Dazu wurde in den Jahren 2016 bis 2018 eine Gefährdungsbeurteilung der psychischen Belastung (GEPSY) von über 1.600 OVGU-Angehörigen durchgeführt. Was dabei herausgekommen ist, was die Mitarbeitenden an der Uni besonders schätzen und welche Dinge besser sein könnten, darüber hat Katharina Vorwerk mit Angela Matthies, der Personaldezernentin, in der neuen Folge des internen Uni-Podcasts „In die Uni reingehört“ gesprochen.

 

 

Der Podcast zum Nachlesen

Introstimme: In die Uni reingehört. Der Podcast zur Arbeitswelt an der OVGU.

 

Katharina Vorwerk: Ich sage herzlich willkommen zur Folge 9 unseres Podcasts „In die Uni reingehört“. Mein Name ist Katharina Vorwerk, und es wird heute darum gehen, ob und wie zufrieden wir alle mit unserem Arbeitsalltag an der Uni sind, sei es im Büro, im Labor, im Hörsaal oder in der Werkstatt. Anlass unseres Gespräches ist die sogenannte GEPSY-Studie, mit der erstmals Universitätsangehörigen intensiv auf den Zahn gefühlt wurde. Heraus kamen ehrliche Antworten darüber, was uns im Alltag belastet, aber auch, wann es uns gut geht. Über die Ergebnisse der Befragung und was nun daraus folgt, spreche ich heute mit der Personaldezernentin der Uni, Angela Matthies. Guten Tag und herzlich willkommen.

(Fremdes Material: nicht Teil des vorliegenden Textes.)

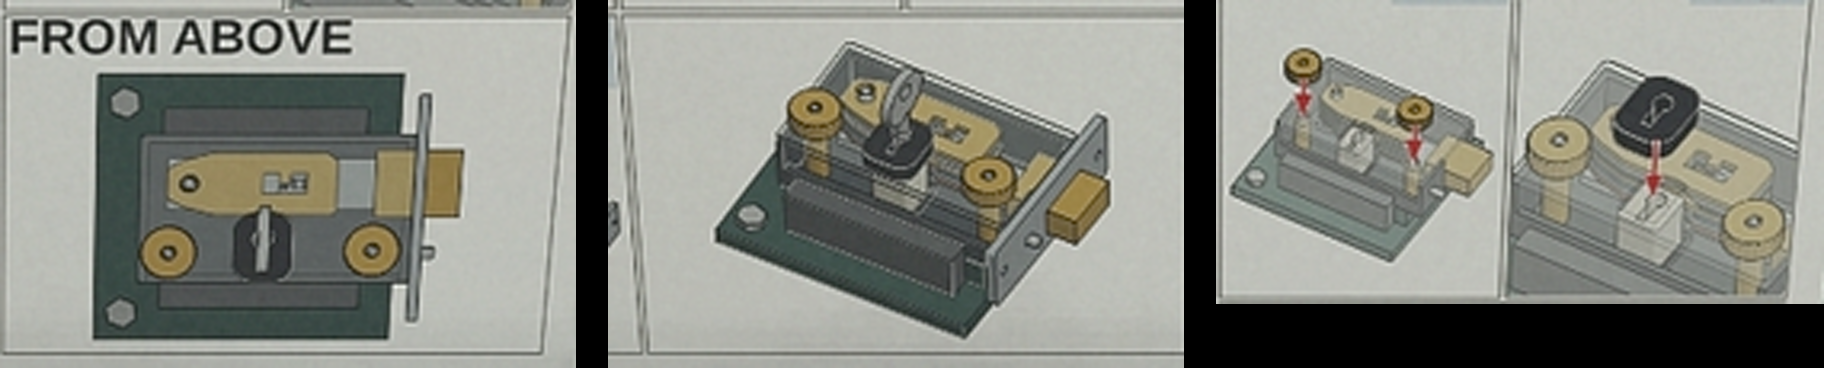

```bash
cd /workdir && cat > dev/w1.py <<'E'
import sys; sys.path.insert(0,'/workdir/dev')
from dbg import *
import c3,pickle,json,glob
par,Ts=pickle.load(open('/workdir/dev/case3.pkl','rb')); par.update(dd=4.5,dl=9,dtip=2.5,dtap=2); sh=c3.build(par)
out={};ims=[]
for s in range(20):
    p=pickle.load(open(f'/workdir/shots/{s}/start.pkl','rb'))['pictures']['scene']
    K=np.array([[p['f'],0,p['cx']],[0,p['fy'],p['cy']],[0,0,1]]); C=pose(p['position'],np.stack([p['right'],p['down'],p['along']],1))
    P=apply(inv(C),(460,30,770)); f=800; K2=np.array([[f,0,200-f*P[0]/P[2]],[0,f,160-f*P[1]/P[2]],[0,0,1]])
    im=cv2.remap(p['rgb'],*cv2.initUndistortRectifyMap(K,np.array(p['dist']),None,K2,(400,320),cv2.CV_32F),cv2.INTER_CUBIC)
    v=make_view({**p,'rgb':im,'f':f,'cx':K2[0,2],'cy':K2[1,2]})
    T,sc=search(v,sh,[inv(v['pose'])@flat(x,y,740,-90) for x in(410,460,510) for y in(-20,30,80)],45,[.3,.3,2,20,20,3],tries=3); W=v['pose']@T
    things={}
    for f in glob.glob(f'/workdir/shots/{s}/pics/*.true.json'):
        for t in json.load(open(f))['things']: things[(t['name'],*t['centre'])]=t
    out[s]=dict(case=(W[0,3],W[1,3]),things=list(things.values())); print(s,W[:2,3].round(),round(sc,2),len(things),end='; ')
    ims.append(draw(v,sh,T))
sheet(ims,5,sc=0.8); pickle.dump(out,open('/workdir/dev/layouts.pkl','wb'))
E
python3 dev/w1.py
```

Angela Matthies: Guten Tag.

Katharina Vorwerk: Frau Matthies, was so fröhlich klingt, hat eigentlich einen ernsten Hintergrund, denn GEPSY ist ein Kürzel und steht für: Gefährdungsbeurteilung psychischer Belastung an der OVGU. Dazu wurden von 2016 bis 18, ich glaube fast 1.600 Universitätsangehörige ausführlich befragt. Was ist denn dabei herausgekommen? Wie gut geht es uns an der Uni?

Angela Matthies: Also eigentlich, wenn man das Gesamtbild sieht, über alle befragten Tätigkeitsklassen hinweg, geht es uns gut. Muss ich mal so sagen. Besonders positiv wird das soziale Miteinander bewertet, aber auch die Zusammenarbeit zwischen den Kolleginnen und Kollegen mit den Vorgesetzten und auch mit externen Partnern wird als sehr gut eingeschätzt. Ein Punkt, der auch einen grünen Balken erzeugt hat – wir kennen ja diese Statistiken, was grün ist, ist gut –, ist auch die Ausstattung mit Arbeitsmitteln. Die wird insgesamt als sehr gut bewertet.

Katharina Vorwerk: Grüne Balken klingt wirklich gut, aber so eine Befragung ist ja nichts, was man mal eben im Vorbeigehen erledigt. Warum wurde der Aufwand betrieben und wie ist ein so umfassendes Gesamtbild überhaupt erhoben worden?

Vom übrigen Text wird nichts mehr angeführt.